母親の珪子が、陶芸教室の仲間の家に空き巣に入った疑惑は、同じ教室に通う下村民子(堀内敬子)が仕組んだものだった。民子は金持ちのセレブマダム風であるが、家庭は壊れている。裕福とは言えない暮らしのなかで、幸せに暮らす珪子に憎しみを抱いていた。
盗聴マニアの陶芸教室の指導者を脅かして、仲間の家の空き巣事件を珪子の仕業にでっち上げたのだった。

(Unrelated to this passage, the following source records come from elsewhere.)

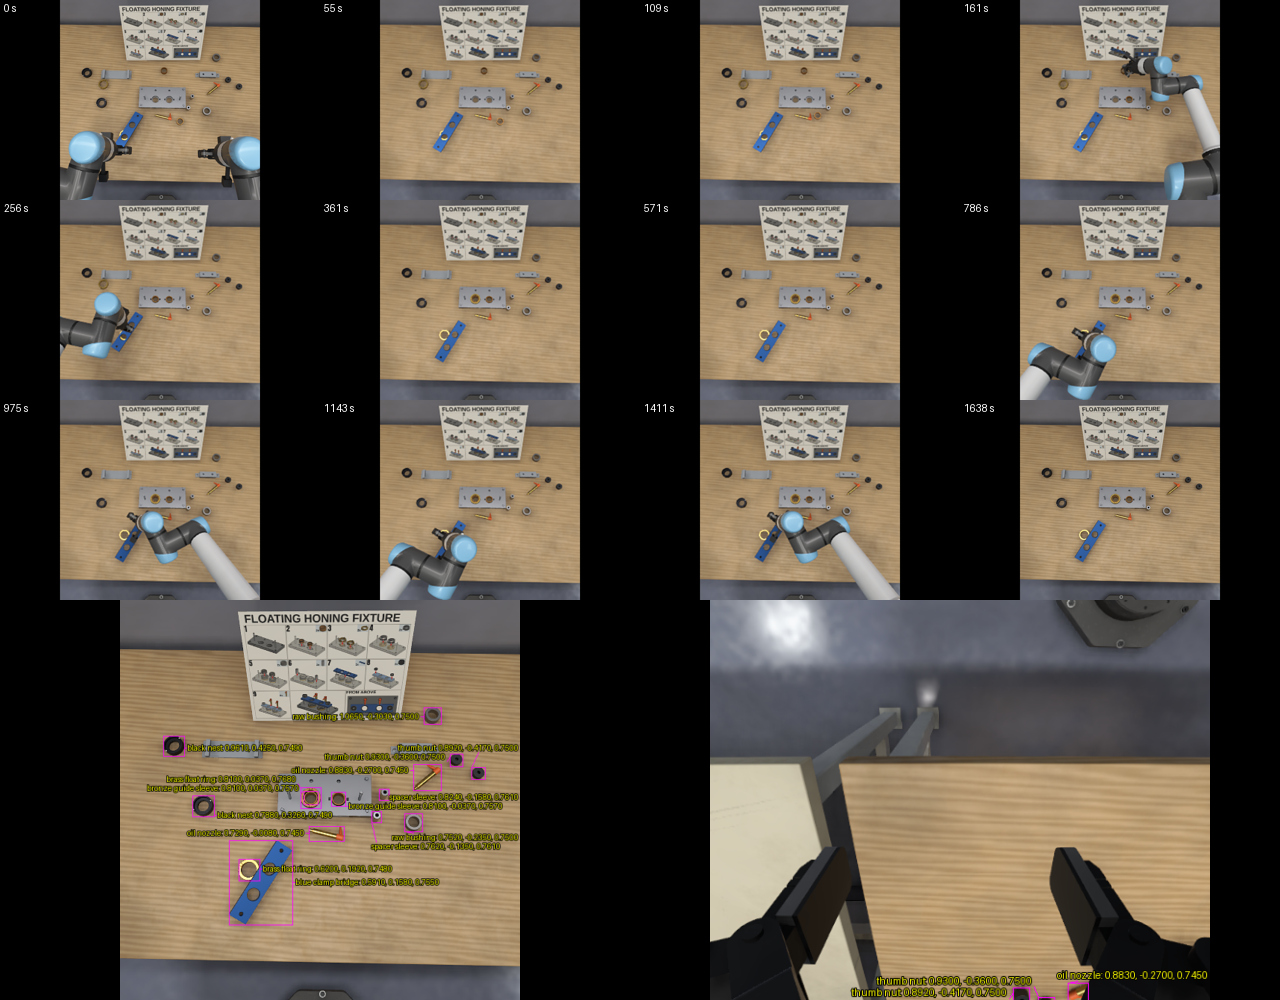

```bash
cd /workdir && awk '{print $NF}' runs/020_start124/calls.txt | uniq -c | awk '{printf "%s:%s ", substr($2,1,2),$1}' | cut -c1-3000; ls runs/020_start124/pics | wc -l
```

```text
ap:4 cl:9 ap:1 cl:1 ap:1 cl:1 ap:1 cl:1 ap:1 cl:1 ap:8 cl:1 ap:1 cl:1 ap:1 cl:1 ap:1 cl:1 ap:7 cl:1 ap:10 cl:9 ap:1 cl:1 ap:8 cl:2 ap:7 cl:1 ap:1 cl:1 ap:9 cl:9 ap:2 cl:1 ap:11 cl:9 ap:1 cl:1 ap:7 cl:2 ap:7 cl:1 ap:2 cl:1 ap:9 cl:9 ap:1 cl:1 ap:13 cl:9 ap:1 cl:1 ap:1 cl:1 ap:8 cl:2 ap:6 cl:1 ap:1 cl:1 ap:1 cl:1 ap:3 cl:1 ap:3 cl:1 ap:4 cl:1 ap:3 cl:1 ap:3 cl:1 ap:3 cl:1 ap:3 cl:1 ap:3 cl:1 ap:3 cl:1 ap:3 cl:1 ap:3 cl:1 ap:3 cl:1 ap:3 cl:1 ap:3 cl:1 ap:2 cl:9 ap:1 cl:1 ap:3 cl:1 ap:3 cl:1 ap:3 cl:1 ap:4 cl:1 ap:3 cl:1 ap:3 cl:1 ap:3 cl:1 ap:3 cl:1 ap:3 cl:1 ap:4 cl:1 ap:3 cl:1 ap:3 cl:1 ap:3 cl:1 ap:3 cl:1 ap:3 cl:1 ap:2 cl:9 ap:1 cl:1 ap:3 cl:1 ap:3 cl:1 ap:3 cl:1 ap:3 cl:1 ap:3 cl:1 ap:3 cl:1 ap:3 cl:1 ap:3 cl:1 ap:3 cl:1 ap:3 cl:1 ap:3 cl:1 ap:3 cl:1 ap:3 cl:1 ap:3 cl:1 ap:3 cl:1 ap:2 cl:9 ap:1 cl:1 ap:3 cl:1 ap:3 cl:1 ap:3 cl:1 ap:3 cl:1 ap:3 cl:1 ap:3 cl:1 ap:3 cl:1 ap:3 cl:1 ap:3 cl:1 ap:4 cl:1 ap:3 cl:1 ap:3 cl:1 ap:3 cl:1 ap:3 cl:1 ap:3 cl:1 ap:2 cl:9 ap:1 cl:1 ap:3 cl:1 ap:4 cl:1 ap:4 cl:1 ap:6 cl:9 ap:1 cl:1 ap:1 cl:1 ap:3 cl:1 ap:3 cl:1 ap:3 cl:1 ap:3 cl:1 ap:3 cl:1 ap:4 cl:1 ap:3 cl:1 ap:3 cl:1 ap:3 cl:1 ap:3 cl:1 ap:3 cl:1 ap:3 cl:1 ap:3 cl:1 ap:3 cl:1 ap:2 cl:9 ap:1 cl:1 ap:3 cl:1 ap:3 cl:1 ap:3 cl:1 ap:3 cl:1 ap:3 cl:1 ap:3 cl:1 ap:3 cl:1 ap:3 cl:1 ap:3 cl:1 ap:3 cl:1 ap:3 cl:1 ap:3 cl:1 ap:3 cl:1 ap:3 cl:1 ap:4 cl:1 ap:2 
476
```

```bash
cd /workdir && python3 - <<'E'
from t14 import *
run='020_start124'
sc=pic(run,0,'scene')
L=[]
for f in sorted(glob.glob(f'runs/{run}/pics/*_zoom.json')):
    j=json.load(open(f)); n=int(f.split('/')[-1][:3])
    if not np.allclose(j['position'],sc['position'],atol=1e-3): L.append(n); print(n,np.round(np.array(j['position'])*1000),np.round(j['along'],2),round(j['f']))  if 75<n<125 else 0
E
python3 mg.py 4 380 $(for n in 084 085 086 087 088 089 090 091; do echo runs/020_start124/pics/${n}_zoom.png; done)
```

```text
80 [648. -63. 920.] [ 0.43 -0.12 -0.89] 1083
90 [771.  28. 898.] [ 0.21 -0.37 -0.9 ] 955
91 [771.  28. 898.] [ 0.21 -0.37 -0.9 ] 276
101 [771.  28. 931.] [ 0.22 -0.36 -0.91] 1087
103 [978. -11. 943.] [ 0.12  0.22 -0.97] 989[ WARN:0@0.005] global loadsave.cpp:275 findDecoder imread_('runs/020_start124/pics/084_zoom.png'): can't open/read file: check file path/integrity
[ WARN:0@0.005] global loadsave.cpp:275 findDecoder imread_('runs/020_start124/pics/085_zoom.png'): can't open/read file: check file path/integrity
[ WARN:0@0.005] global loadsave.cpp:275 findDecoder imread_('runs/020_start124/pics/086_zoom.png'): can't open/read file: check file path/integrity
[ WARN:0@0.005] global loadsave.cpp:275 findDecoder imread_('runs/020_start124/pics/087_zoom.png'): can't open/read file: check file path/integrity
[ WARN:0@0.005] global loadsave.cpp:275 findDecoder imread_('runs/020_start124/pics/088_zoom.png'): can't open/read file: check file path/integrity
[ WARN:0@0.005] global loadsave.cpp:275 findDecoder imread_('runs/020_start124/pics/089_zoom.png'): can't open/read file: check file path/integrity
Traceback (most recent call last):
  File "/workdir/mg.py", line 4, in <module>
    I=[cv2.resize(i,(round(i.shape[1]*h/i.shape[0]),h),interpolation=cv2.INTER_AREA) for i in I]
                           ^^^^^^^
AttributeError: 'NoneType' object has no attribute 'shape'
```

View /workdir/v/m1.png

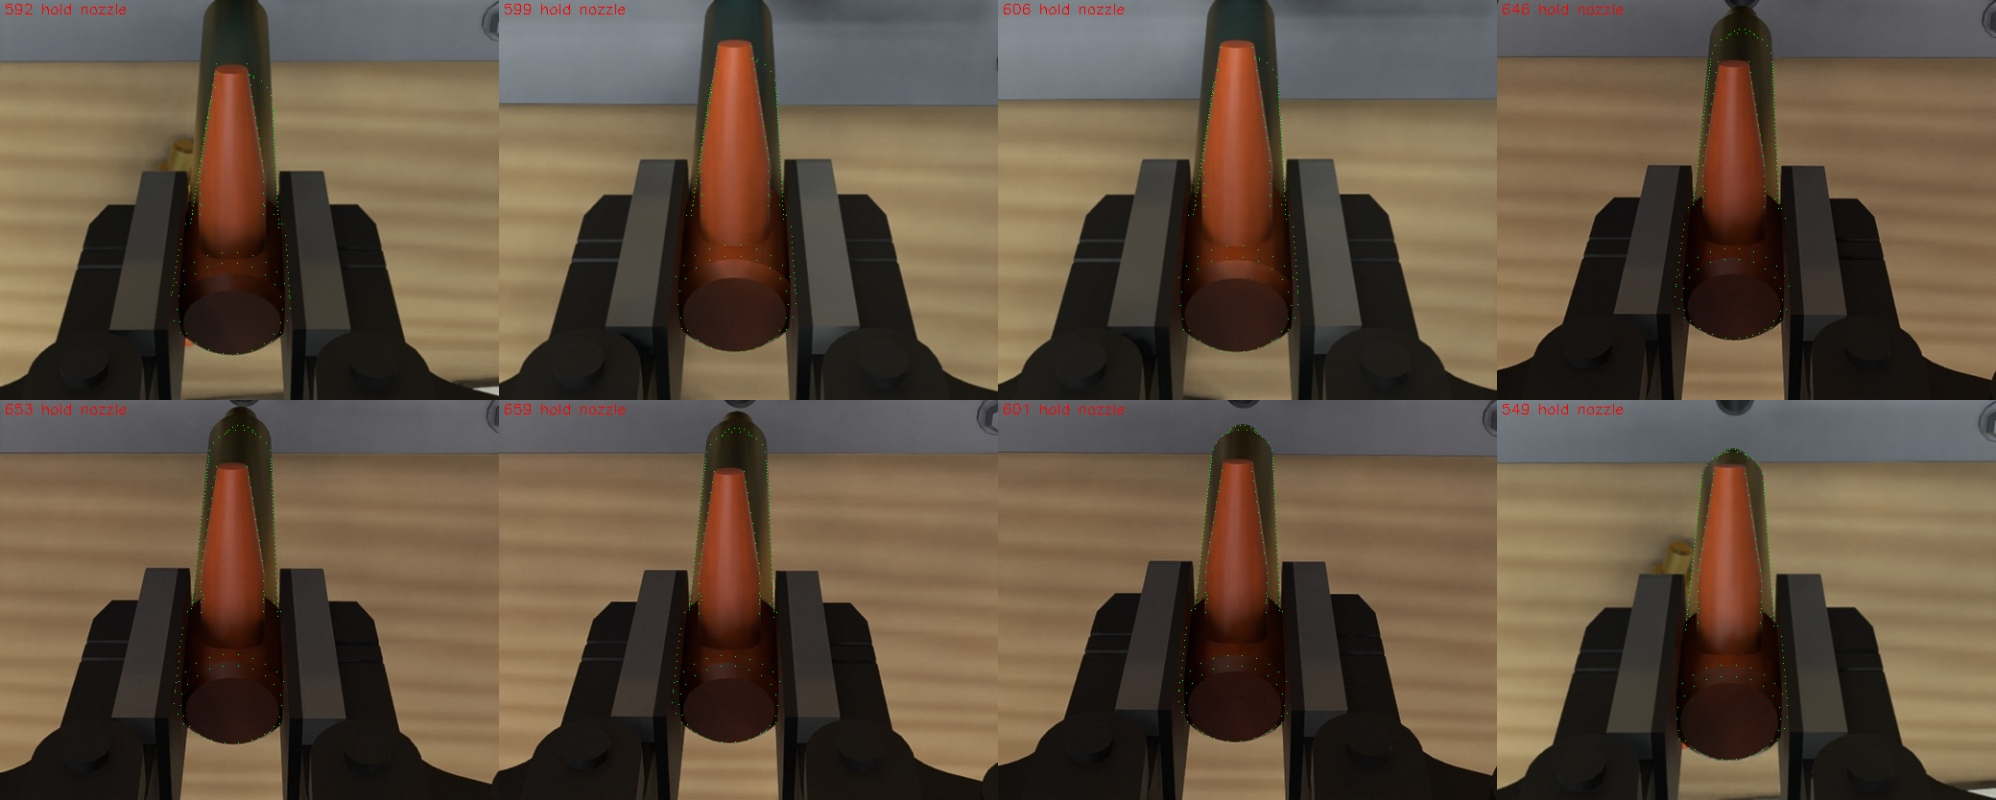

そのことがばれそうになって、民子は珪子の家に乗り込んで、部屋に灯油をまいてライターに火をつける。かけつけた健太と珪子に、民子は叫ぶ。
「どうしてあなたの家は壊れないのよ」と。
ヒッチコック監督の最後の作品は「ファミリー・プロット」。ある家族の遺産をめぐるサスペンスである。
それにならっていうならば、「ようこそ」は、「ファミリー・サスペンス」という新しいジャンルの開拓といっていいのではないだろうか。謎を解くのは、どうやら明日香(沢尻エリカ)のようである。